La historia. Una película sobre brujas en la América colonial no es precisamente de entrada el argumento más novedoso del mundo. Sin embargo, acostumbrados a las habituales aproximaciones críticas al periodo, normalmente enfocadas a la injusticia de la caza de brujas y del fanatismo religioso imperante, no deja de ser refrescante el ángulo desde el cual afronta The Witch la temática.

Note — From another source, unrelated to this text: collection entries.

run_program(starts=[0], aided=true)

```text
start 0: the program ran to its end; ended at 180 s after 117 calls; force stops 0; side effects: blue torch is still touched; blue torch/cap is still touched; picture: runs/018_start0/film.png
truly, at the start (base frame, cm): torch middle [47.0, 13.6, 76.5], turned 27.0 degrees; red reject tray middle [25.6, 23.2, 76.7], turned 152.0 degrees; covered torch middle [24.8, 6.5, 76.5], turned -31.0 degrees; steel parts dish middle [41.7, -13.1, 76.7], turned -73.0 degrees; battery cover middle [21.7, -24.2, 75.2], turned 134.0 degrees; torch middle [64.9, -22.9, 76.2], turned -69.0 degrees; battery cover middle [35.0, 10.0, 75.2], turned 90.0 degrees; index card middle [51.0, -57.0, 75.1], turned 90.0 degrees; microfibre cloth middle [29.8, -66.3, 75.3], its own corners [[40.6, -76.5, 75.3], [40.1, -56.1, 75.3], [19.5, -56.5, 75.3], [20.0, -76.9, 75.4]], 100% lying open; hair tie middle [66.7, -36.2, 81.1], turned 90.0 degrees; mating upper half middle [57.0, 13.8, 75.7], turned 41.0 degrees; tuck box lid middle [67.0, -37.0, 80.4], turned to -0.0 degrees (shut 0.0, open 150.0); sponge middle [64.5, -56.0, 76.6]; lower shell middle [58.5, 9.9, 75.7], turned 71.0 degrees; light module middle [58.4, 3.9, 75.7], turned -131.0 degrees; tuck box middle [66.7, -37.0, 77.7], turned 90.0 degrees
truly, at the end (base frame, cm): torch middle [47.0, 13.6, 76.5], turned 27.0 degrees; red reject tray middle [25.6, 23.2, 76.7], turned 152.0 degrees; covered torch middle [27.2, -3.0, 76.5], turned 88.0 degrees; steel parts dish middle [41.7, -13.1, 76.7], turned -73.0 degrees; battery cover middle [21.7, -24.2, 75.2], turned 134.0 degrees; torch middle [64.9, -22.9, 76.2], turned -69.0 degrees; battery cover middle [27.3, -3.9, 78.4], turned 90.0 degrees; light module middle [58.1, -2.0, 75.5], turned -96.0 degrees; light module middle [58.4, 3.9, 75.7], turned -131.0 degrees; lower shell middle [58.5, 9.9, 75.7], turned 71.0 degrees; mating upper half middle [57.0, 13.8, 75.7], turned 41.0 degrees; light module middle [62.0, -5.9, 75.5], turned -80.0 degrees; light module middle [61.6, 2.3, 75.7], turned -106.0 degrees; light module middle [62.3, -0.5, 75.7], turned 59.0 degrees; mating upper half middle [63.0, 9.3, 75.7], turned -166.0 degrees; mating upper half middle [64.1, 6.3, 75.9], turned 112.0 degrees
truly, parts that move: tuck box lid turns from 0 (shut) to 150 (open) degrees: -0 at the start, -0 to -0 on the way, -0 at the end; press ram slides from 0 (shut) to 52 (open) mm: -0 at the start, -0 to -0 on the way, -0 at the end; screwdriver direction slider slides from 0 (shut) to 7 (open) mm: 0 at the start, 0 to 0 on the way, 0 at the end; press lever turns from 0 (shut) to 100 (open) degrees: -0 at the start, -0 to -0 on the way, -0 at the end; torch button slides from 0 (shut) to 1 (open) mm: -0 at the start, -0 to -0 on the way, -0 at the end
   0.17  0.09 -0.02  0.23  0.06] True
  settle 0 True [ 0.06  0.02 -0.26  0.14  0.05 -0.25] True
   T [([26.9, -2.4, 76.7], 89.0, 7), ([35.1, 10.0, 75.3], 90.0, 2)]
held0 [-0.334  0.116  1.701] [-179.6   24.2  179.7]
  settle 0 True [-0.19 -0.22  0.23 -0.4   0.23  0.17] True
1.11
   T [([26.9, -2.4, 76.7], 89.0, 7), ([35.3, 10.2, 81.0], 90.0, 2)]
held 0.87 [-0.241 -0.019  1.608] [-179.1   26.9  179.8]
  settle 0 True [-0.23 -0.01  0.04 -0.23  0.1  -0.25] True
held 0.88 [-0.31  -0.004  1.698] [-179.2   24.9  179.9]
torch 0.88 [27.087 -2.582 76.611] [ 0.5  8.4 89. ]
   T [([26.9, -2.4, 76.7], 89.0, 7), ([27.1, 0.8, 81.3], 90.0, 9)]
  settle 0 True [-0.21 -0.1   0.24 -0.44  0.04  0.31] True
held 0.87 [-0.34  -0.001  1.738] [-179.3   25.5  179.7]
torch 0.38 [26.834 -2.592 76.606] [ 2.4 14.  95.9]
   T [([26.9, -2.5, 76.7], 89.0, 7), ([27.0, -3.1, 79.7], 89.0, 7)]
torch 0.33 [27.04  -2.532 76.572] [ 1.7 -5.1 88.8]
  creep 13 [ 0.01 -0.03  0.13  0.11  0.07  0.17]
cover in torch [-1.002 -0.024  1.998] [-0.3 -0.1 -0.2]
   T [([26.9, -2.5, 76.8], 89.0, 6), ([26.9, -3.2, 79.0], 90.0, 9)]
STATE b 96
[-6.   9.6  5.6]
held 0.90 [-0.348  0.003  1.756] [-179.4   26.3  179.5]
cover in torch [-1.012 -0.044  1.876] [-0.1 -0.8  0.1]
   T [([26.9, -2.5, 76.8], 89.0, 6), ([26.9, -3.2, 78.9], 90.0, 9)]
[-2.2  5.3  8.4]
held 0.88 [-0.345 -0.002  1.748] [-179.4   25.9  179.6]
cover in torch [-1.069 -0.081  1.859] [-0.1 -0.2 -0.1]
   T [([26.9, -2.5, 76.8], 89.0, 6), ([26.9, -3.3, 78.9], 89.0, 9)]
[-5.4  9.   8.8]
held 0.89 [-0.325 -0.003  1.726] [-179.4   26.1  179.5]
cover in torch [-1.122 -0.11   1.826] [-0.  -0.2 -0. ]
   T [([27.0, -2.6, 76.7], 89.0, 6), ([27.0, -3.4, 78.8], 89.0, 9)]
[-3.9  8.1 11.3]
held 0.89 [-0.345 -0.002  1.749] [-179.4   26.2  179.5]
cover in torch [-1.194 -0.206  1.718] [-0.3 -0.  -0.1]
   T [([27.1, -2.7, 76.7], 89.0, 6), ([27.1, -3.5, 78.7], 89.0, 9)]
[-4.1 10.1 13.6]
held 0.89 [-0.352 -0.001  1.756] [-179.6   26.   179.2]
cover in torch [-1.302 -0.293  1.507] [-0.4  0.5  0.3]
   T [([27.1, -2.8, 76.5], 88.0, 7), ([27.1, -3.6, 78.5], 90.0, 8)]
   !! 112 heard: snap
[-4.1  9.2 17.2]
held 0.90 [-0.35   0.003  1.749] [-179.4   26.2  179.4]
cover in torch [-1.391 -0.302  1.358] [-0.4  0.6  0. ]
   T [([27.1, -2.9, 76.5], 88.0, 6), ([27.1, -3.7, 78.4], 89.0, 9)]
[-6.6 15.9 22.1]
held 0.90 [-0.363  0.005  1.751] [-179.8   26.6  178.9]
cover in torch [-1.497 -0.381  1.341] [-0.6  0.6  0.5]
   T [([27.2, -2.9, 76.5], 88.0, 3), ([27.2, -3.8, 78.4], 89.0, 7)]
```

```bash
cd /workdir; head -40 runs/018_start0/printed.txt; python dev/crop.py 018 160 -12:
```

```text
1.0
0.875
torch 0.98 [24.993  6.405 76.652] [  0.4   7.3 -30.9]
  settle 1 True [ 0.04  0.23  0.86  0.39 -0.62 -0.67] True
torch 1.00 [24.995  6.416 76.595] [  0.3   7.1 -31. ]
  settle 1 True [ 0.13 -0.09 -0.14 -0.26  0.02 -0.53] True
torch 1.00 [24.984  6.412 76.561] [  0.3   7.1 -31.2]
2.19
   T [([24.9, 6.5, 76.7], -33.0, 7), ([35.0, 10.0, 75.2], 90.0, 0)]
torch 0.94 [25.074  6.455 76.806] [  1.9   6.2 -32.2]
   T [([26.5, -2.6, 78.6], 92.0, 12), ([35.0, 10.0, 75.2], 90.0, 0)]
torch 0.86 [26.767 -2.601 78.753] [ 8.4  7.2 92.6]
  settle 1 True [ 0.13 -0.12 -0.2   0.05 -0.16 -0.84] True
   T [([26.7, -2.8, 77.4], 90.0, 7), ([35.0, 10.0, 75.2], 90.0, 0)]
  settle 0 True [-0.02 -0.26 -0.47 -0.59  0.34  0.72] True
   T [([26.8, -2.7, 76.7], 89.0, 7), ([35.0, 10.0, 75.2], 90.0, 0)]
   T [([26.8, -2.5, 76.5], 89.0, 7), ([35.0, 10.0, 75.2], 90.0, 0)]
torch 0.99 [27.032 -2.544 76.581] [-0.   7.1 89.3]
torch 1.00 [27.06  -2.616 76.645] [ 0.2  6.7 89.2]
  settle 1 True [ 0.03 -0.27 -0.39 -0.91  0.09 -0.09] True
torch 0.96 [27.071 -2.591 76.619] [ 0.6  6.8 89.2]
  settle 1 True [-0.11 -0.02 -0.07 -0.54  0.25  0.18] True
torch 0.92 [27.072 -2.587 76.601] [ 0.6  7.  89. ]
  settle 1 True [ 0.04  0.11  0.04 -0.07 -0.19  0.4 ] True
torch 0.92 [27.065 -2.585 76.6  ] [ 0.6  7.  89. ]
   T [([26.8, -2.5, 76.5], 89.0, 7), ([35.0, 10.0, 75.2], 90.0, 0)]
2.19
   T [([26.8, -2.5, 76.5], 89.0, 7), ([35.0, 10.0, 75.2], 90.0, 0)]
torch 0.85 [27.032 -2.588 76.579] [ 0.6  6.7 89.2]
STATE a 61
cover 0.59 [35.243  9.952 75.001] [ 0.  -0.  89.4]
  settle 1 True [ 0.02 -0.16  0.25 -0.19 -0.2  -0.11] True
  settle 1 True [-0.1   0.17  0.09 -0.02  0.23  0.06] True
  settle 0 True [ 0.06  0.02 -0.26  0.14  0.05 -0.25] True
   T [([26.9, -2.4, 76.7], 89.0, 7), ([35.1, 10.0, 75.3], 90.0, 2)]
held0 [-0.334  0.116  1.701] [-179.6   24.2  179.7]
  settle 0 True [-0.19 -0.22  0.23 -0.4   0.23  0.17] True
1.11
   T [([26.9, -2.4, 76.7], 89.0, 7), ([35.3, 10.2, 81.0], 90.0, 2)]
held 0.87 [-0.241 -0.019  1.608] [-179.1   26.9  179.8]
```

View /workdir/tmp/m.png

La intrahistoria. La clave está en alejar ya de entrada a un pequeño núcleo familiar de la comunidad y dejarlos en territorio inhóspito. Un lugar abierto, el campo con bosque circundante, que ofrece a priori más espacio diáfano y libertad, pero que Robert Eggers, director del film, consigue convertir paulatinamente en una prisión cargada de desconfianza y prejucios. Lentamente, desgranándose a través de música repetitiva y penetrante, luminosidad gris y planos cerrados, va creciendo la atmósfera de opresión, de secretos a fuerza revelados, de todos contra todos familiar. Una manera de convertir el relato micro, íntimo, de una familia en parábola reverberante de una época y un lugar.
The ScapeGoat Entity. La bruja, los susurros, la multiplicidad de formas, los deseos ocultos y finalmente la locura se suceden en una escalada de eventos tan lenta como inexorable. No, no se trata de ocultar el elemento sobrenatural al espectador, se trata del proceso contrario: hacerlo tan palpable como inevitable, hacer entender que hay un fatuum de negatividad inescapable, de cargar de electricidad el entorno y al mismo tiempo, a pesar de la sangre y la violencia hacerlo atractivo, seductor, liberador en una palabra. Se trata de focalizar el maltrato injusto en uno de los personajes para dictaminar y condicionar nuestras reacciones posteriores. El paradigma del chivo expiatorio convertido en un suerte de liberación femenina de las cadenas de la religión y la sumisión.
Los cuerpos. La suciedad, la sequedad. Cuerpos rígidos y marchitos se suceden en poses hieráticas de detalle preciso. Cuerpos casi mudos solo torcidos en cuanto a movimiento físico, como si solo se tratara de muertos revividos ante las necesidades básicas. Como zombies sacados de un ‹American Ghotic› que solo vuelven a la vida paulatinamente a medida que el mal les atenaza. Es la paradoja de The Witch, solo el deseo, el pecado, la carne es lo que confiere “vida” real a esas figuras que más que humanas son meros recipientes de fanatismo, meras bocas religiosas en palabra pero sin alma.
Las influencias. Eggers tiene muy presente que su liga no es la del ‹exploit› del mundo brujeril, ni pretende estar jugando al melodrama de la letra escarlata. No, aquí estamos en un juego de terror puro basado en la focalización del detalle, en la pincelada precisa del horror y la pupila que lo contempla. Por ello esta es una de esas películas que necesita su tiempo de cocción, de por así decirlo, entrar en materia. Se intuye el Shyamalan (depuradísimo eso sí) de El Bosque, en el amor por la descripción y resuena con fuerza el Rob Zombie de The Lords of Salem en cuanto al tratamiento del sonido y en el proceso de caída en la locura. Pero por encima de todo lo que destaca es la personalidad de Robert Eggers, su capacidad para imprimir su sello en cada plano, convirtiéndolos en cuadros que por si solos cuentan múltiples historias. Como si en The Witch hubieran cientos de pequeñas historias esperando en cada rincón del fotograma esperando a ser contadas. O quizás precisamente ocultadas de lo evidente por no hacer si cabe de la película un artefacto aún más espeluznante ( y seductor) de lo que ya es.